Рахе разгладил морщины на лбу и удостоил улыбнуться. Фернандов в неунывающем легкомыслии своем в ту же минуту ободрился и взыграл духом.

- Вы вот все на меня сердитесь, maestro, - развязно подхватил он, - а я, ей-Богу, из кожи вон лезу, стараюсь… Намедни в "Жидовке" за серенаду мне как аплодировали!

Рахе проворчал:

- Два ваша клубная приятель и один бежалый из сумасшедшая больница.

- Нет-с, не приятели! - торжествовал Фернандов, - а меня даже повторить заставили бы, если бы оркестр аккомпанировал мне не так громко.

Рахе глянул на него сквозь сигарное облако.

- Wie?

- Помилуйте! Публике ничего не слышно…

Рахе буро покраснел и положил сигару.

- Я для ваши прекрасные глаза, господин Фернандов, - заговорил он металлическими нотами, свидетельствовавшими о большом раздражении: ничем нельзя было рассердить старого капельмейстера с таким успехом, как сделав ему замечание по оркестру, - лучше его лично обругай, но оркестра не тронь! - Я для ваши прекрасные глаза, господин Фернандов, мой Orchester удавливать mit eine подушка не согласный. Ви любите петь? Prachtvoll! Мой Orchester любит играть. Певец хочет попеть, оркестр хочет поиграть, Verstehen Sie? Punctum.

- Да, это - конечно… разве я что-нибудь против?.. - моментально увял и сдался Фернандов.

Но maestro уже расходился…

- Мой Orchester мешает einem господин Фернандов иметь свой большой успех! Господин Фернандов из-за мой оркестр не слышно! Warum doch die Маша, - он ткнул перстом в сторону Юлович, - warum diese Маша слышно? Warum Андрей Берлога слышно? Почему моя жена слышно? Почему Саня Светлицкая слышно?

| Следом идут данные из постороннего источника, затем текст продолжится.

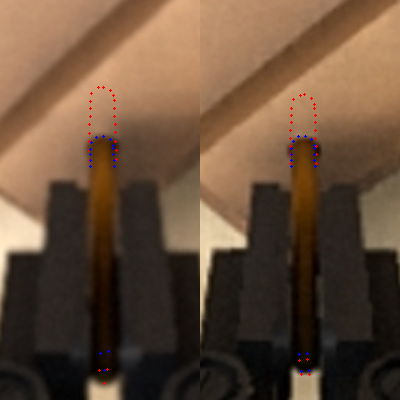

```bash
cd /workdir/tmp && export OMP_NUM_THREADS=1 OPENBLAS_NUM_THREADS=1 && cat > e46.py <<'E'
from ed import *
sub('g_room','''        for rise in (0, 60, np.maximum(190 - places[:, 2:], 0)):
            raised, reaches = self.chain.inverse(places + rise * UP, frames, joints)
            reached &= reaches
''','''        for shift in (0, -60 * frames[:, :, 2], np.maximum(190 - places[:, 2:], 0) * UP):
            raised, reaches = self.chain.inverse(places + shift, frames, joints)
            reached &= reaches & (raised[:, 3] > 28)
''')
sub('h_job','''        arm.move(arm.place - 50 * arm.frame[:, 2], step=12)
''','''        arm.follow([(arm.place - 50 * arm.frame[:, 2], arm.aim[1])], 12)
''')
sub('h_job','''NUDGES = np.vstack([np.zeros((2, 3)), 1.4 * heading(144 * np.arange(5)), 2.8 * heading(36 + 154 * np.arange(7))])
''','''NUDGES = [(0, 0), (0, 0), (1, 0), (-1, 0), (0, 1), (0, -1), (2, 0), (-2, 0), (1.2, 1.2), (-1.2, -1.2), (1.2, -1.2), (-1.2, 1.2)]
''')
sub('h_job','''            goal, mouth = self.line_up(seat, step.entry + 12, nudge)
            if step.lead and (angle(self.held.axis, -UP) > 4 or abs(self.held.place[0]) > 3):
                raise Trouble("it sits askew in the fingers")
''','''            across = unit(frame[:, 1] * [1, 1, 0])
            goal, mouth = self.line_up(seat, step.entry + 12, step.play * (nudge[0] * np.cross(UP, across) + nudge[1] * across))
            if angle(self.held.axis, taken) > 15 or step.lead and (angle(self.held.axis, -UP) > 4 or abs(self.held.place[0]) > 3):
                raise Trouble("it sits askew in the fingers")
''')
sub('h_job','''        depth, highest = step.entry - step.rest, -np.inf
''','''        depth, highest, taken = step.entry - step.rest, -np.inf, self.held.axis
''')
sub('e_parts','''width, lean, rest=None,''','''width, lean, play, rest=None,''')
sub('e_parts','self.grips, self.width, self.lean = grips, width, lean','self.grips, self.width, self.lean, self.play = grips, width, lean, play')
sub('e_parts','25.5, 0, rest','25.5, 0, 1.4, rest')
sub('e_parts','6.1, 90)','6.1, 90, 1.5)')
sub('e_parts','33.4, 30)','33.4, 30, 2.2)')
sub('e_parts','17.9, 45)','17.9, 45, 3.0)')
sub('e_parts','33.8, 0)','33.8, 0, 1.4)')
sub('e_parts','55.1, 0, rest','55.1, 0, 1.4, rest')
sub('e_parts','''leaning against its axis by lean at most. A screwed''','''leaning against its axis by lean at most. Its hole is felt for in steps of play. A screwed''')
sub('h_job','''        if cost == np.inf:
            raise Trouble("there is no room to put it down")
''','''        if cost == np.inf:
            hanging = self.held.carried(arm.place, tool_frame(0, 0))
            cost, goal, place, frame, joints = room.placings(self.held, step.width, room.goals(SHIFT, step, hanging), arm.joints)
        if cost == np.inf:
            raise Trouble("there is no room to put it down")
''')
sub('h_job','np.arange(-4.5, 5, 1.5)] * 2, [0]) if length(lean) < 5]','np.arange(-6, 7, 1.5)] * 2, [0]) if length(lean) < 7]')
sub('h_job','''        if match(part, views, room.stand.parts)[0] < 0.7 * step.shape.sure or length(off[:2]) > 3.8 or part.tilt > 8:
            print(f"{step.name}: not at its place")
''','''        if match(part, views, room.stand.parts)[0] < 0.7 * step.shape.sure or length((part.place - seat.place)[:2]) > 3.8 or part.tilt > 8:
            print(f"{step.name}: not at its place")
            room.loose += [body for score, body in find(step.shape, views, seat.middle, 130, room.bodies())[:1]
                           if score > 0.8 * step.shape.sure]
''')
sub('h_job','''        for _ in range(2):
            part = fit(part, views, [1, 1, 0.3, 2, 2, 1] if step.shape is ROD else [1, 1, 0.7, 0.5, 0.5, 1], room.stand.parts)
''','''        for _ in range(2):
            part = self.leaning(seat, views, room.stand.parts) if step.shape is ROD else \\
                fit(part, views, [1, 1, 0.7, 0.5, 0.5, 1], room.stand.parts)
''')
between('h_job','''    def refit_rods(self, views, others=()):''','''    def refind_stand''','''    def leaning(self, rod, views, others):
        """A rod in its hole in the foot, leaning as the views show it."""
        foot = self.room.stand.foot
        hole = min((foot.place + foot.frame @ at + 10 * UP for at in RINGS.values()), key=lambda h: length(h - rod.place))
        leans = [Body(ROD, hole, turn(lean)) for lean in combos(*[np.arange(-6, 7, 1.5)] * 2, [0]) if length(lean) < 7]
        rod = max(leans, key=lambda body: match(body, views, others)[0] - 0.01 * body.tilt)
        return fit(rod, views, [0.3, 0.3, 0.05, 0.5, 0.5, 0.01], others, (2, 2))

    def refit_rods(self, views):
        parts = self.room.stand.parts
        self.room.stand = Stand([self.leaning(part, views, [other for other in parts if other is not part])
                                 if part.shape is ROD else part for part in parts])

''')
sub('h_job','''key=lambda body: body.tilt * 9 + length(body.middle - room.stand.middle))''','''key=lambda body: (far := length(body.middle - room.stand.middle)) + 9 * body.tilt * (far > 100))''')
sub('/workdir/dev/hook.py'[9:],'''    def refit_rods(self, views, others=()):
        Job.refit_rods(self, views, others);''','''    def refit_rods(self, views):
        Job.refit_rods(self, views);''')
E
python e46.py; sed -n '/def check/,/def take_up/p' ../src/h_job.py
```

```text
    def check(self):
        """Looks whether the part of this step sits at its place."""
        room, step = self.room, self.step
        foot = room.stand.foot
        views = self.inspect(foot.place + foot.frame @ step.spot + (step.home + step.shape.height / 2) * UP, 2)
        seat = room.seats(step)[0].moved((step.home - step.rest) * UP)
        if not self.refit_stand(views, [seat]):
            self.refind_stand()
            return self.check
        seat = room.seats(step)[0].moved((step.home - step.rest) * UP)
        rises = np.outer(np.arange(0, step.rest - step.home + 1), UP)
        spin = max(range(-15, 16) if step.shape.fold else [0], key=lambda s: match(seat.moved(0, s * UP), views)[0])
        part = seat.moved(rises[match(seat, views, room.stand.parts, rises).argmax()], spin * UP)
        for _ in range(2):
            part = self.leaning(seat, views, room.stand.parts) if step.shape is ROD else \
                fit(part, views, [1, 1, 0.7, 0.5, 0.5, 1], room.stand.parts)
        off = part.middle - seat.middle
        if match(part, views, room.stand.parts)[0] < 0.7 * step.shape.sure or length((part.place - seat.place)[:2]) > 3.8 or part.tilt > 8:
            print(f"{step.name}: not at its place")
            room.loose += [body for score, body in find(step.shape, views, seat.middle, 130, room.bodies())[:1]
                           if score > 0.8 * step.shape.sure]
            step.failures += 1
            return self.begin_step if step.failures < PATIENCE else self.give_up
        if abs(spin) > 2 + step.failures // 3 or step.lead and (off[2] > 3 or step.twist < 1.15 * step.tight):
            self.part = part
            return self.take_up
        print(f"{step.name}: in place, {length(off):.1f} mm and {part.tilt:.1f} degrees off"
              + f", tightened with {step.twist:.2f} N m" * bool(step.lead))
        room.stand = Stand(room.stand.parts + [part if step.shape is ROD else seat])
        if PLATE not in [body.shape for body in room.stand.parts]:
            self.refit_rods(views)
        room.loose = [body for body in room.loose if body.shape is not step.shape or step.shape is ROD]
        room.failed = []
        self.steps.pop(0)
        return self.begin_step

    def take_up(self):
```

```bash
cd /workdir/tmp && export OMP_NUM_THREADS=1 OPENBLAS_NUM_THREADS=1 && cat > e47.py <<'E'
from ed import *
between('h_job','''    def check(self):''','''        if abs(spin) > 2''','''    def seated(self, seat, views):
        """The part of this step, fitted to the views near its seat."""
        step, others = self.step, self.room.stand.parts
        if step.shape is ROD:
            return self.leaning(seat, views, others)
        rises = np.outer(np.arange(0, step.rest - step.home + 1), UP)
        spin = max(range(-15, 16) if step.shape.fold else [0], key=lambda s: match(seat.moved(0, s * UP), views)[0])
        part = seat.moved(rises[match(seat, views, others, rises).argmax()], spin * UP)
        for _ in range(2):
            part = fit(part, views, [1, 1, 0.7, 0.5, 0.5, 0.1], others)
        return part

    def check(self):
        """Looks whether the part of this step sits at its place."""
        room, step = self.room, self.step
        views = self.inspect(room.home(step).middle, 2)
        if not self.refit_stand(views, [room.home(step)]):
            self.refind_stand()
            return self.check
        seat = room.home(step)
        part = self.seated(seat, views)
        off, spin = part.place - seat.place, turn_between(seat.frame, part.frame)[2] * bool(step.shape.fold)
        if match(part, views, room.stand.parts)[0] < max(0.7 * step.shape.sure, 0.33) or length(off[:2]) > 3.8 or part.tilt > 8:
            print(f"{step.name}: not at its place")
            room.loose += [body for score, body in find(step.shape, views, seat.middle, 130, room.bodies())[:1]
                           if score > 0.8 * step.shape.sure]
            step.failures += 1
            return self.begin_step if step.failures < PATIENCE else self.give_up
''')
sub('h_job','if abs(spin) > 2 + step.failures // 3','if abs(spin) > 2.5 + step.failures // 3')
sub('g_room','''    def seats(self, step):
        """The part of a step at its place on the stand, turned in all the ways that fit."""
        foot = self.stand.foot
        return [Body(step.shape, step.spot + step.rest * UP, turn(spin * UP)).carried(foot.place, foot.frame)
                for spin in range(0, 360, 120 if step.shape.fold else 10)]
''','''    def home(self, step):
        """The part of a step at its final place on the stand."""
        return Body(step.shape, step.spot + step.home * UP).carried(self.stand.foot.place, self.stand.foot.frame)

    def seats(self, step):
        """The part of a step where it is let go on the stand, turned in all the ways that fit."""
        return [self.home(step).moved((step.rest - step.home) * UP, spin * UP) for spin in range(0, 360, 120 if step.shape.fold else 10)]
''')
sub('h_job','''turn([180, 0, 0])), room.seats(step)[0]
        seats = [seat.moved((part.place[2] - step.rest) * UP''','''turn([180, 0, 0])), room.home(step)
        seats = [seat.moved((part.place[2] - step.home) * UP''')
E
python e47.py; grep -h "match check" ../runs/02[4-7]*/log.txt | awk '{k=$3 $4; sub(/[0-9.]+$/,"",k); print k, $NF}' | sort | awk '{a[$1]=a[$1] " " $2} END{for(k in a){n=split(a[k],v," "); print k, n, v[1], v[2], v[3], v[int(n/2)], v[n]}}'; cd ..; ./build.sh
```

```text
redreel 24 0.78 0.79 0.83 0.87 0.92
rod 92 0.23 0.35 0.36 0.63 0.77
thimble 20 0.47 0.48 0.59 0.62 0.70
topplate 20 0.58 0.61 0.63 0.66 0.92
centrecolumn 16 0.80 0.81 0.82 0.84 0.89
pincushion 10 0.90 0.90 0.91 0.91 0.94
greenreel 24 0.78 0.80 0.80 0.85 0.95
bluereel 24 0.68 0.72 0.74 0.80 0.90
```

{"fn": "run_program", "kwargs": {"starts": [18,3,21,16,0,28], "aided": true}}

- Помилуйте, maestro, какое же сравнение? Я маленький артист на вторых ролях, а вы берете самых что ни есть, тузов…

- Dummheiten! Глупство! - презрительно возразил Рахе, обретая спокойствие, ибо снова взялся за сигару. - Вам не угодно стоять на одна доска с первый артист? Очень хорошо. Ви были сегодня на проба, когда пела эта новая Корзинкина или Курочкина… о проклятая фамилия! ее никто никогда не помнит!., ну, на одно слово, ученица от Саня Светлицкая?.. Она еще не артистка даже, но ее слышно… О-о-о-о! И как еще слышно!.. А ви - не слышно! И… рассуждайте.